F1 Calendar News Roundup: January 2018

News and rumors about the future direction of the F1 calendar focused on Northern Europe this month, with a visit to Denmark from new F1 boss Chase Carey, Nurburgring back in the frame for 2019 and Dutch MotoGP circuit Assen inspected as a potential host of the Dutch Grand Prix.

 Several stories also emerged this month after the annual meeting of F1’s race promoters in London, including a new proposal for a street race in Hanoi, the capital of Vietnam. Ex-F1 team boss David Richards also threw his support behind keeping the British Grand Prix on the calendar beyond 2019. In other news, the US State Department issued a new travel advisory on January 11 which includes Azerbaijan in a list of countries with an increased security threat. “Terrorist groups continue plotting possible attacks in Azerbaijan,” the advisory said. Finally, Liberty Media is also reportedly considering shifting the start times for most F1 races back by 70 minutes in 2018 (from 14:00 to 15:10) to boost TV audiences.

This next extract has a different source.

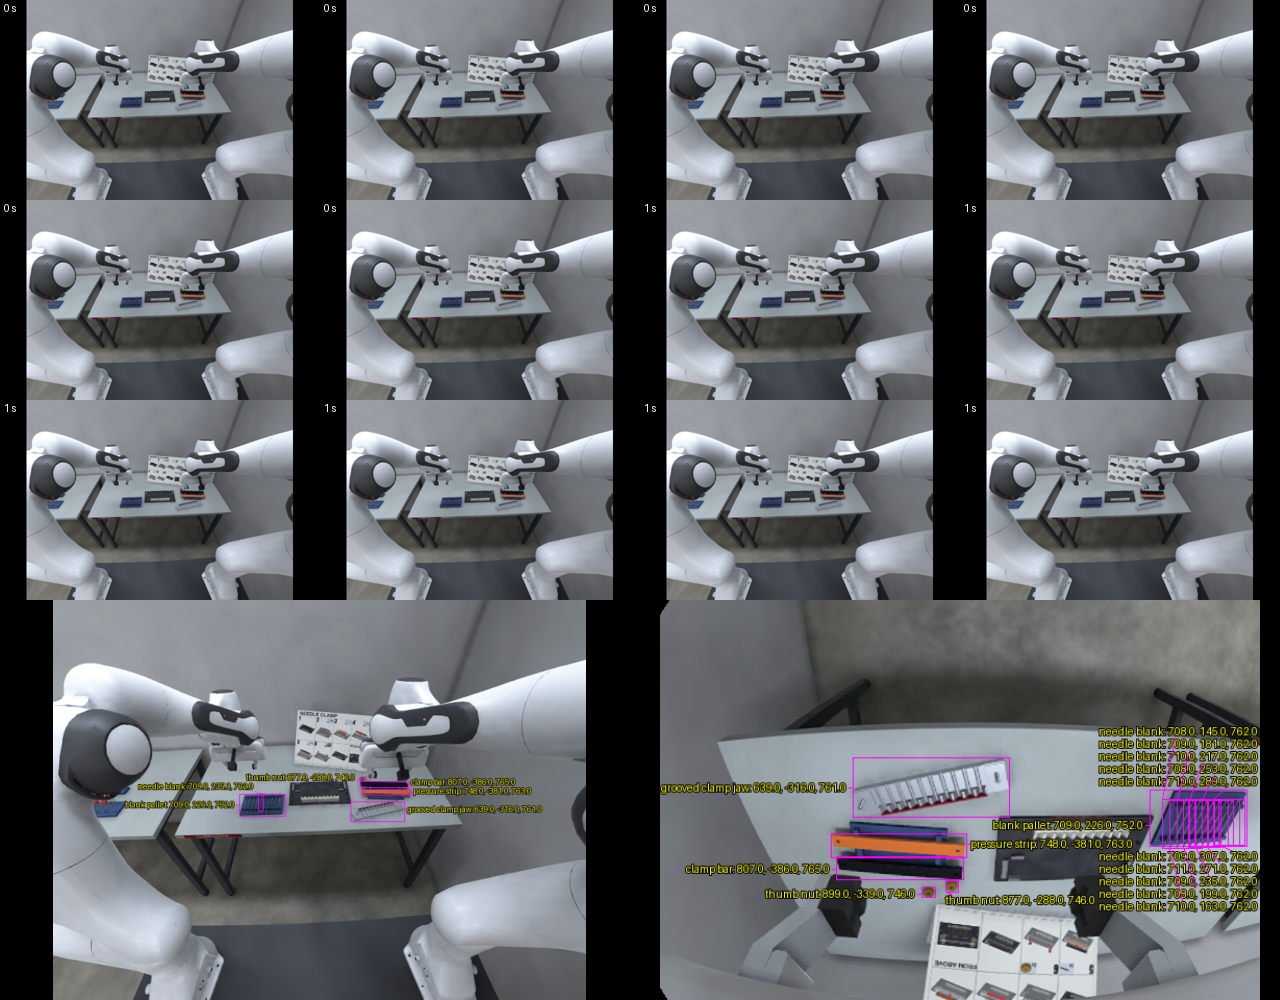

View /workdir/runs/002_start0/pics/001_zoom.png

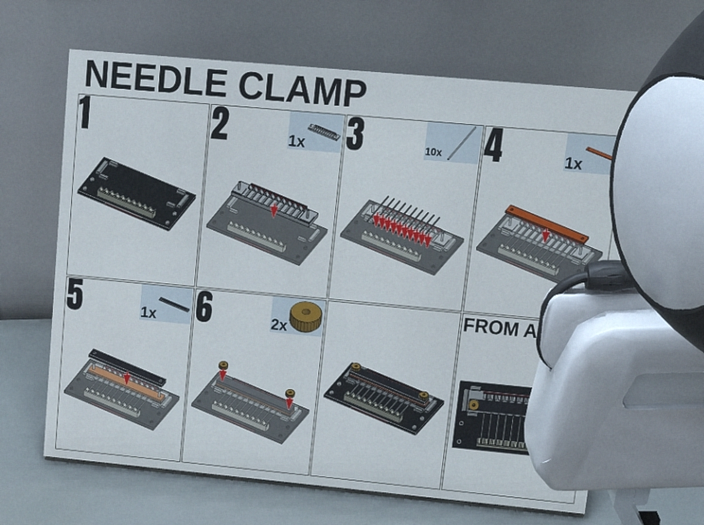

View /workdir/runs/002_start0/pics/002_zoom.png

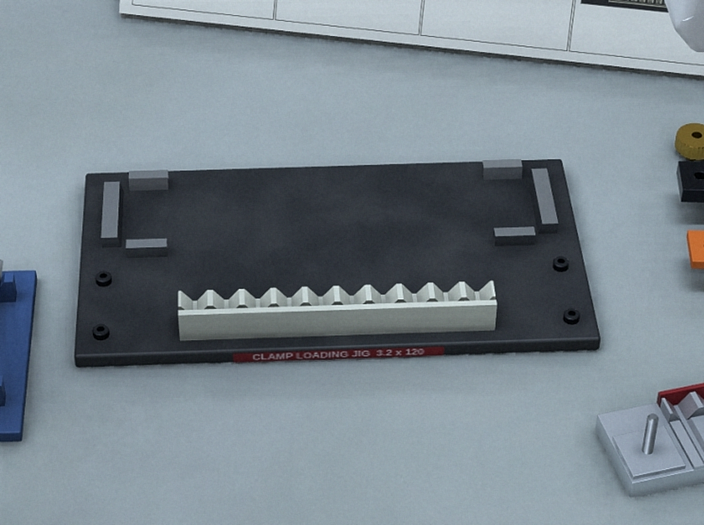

Nurburgring to return to F1 calendar?

Mirco Markfort, the CEO of Nurburgring, has confirmed that he has spoken with Liberty Media about bringing the historic circuit back to the F1 calendar as early as 2019, according to Autosport. A previous race-sharing agreement which saw the German Grand Prix alternate between the Nurburgring and Hockenheimring collapsed in 2013 due to financial issues at the Nurburgring that eventually resulted in the circuit changing hands. “We really would appreciate to have Formula 1 back at the Nurburgring in 2019,” Markfort told Autosport. “This will only be possible if we take meaningful economic surrounding conditions into consideration.”

Chase Carey visits Copenhagen

The Daily Mail was one of many news outlets reporting on Formula 1 Chairman Chase Carey’s visit to Copenhagen, as plans for a 2020 race on the streets of the Danish capital pick up steam. After meeting with the Mayor, Carey said “we’re excited about the opportunity to explore a potential race here in Denmark. I think Copenhagen represents the type of location that we think can really provide a great platform.” The presence of Danish driver Kevin Magnussen on the current F1 grid (plus two Finns and a Swede) also boosts the chances of a race being a success. The last race in Scandinavia was the Swedish Grand Prix from 1973-1978.

Vietnam in the frame

Forbes reports that talks are ongoing about holding a race in Vietnam, but that significant obstacles remain to realizing the latest proposal for a street race in the capital, Hanoi. This is not the first time that Vietnam has been mentioned as a potential host for F1. Bernie Ecclestone reportedly turned down an offer to sign a ten-year contract with race promoters in Vietnam before he was replaced as F1 boss last year, mainly because “[Vietnam] hasn’t got any racing history at all.”

Ensuring the long-term future of the British Grand Prix

In his new role as Chairman of Britain’s Motor Sport Association (MSA), David Richards (ex-boss of Benetton and BAR) said “it would be a significant threat to the position of British motorsport not to have a round of the Formula 1 world championship in this country.” The British Racing Drivers Club (BRDC), which owns Silverstone, activated a break clause in its F1 contract last year, claiming the high annual contract fee (which increases each year) is making the event unprofitable. If no solution is found, the 2019 British Grand Prix will be the last event held. “The MSA will do what it can to ensure the Grand Prix’s long-term future in this country,” said Richards. [Source F1i.com]

Dutch Grand Prix rumours intensify

The push to bring F1 back to the Netherlands for the first time in over 30 years continues to gain traction, according to DutchNews.nl. Earlier this month, F1 race director Charlie Whiting inspected the Assen circuit, which is best known for hosting MotoGP in recent years, declaring that only minor changes are needed to bring it up to speed for Formula 1. “It’s extremely good to hear that Charlie Whiting is also very happy with the track, the modern facilities and the level of maintenance,” said Assen circuit boss Arjan Bos. “His positive judgement is an important step in the right direction to get Formula 1 back to the Netherlands, but we are not there yet. Far from it.”